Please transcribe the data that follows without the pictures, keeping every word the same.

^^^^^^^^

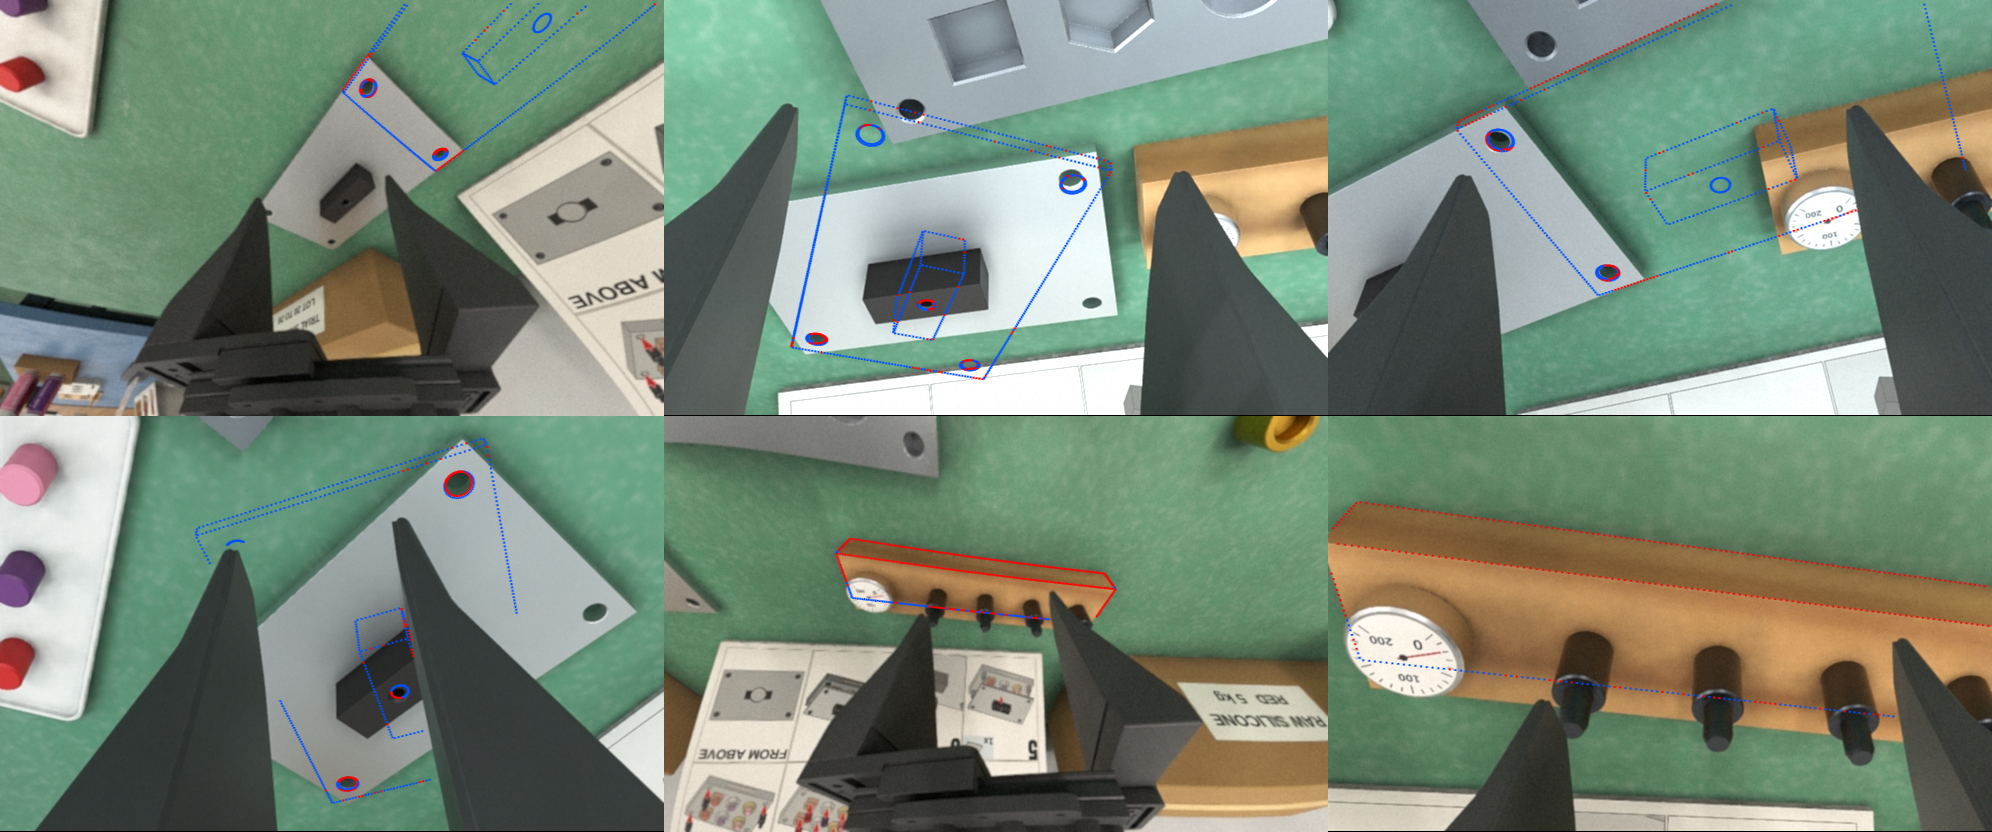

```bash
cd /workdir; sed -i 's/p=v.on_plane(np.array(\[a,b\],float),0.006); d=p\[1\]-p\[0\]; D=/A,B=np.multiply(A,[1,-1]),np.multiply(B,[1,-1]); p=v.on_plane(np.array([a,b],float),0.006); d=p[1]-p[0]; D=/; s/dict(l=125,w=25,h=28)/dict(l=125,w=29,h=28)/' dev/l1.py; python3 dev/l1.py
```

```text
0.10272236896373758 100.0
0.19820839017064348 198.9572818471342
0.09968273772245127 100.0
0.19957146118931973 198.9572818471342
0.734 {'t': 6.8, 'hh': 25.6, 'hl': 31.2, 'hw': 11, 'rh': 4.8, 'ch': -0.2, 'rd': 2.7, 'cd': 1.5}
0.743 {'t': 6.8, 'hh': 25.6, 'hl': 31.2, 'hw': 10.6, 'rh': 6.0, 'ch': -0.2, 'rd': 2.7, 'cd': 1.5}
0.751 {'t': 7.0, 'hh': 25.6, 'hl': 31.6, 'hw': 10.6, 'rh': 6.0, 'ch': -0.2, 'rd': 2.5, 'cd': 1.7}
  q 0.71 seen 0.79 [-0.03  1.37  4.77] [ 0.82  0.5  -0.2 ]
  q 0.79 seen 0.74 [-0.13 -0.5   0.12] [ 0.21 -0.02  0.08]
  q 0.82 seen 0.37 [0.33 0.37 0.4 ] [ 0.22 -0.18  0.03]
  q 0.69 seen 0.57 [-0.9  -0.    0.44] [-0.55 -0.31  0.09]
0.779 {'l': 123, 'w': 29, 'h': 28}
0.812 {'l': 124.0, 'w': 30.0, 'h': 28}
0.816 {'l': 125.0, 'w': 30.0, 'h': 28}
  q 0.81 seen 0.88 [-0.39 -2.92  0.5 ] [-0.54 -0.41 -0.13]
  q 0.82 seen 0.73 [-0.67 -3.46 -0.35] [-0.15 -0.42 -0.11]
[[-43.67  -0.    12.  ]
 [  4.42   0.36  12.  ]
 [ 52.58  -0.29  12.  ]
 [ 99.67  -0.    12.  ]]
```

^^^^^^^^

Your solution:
```bash
cd /workdir; sed -i 's/p=v.on_plane(np.array(\[a,b\],float),0.006); d=p\[1\]-p\[0\]; D=/A,B=np.multiply(A,[1,-1]),np.multiply(B,[1,-1]); p=v.on_plane(np.array([a,b],float),0.006); d=p[1]-p[0]; D=/; s/dict(l=125,w=25,h=28)/dict(l=125,w=29,h=28)/' dev/l1.py; python3 dev/l1.py
```

```text
0.10272236896373758 100.0
0.19820839017064348 198.9572818471342
0.09968273772245127 100.0
0.19957146118931973 198.9572818471342
0.734 {'t': 6.8, 'hh': 25.6, 'hl': 31.2, 'hw': 11, 'rh': 4.8, 'ch': -0.2, 'rd': 2.7, 'cd': 1.5}
0.743 {'t': 6.8, 'hh': 25.6, 'hl': 31.2, 'hw': 10.6, 'rh': 6.0, 'ch': -0.2, 'rd': 2.7, 'cd': 1.5}
0.751 {'t': 7.0, 'hh': 25.6, 'hl': 31.6, 'hw': 10.6, 'rh': 6.0, 'ch': -0.2, 'rd': 2.5, 'cd': 1.7}
  q 0.71 seen 0.79 [-0.03  1.37  4.77] [ 0.82  0.5  -0.2 ]
  q 0.79 seen 0.74 [-0.13 -0.5   0.12] [ 0.21 -0.02  0.08]
  q 0.82 seen 0.37 [0.33 0.37 0.4 ] [ 0.22 -0.18  0.03]
  q 0.69 seen 0.57 [-0.9  -0.    0.44] [-0.55 -0.31  0.09]
0.779 {'l': 123, 'w': 29, 'h': 28}
0.812 {'l': 124.0, 'w': 30.0, 'h': 28}
0.816 {'l': 125.0, 'w': 30.0, 'h': 28}
  q 0.81 seen 0.88 [-0.39 -2.92  0.5 ] [-0.54 -0.41 -0.13]
  q 0.82 seen 0.73 [-0.67 -3.46 -0.35] [-0.15 -0.42 -0.11]
[[-43.67  -0.    12.  ]
 [  4.42   0.36  12.  ]
 [ 52.58  -0.29  12.  ]
 [ 99.67  -0.    12.  ]]
```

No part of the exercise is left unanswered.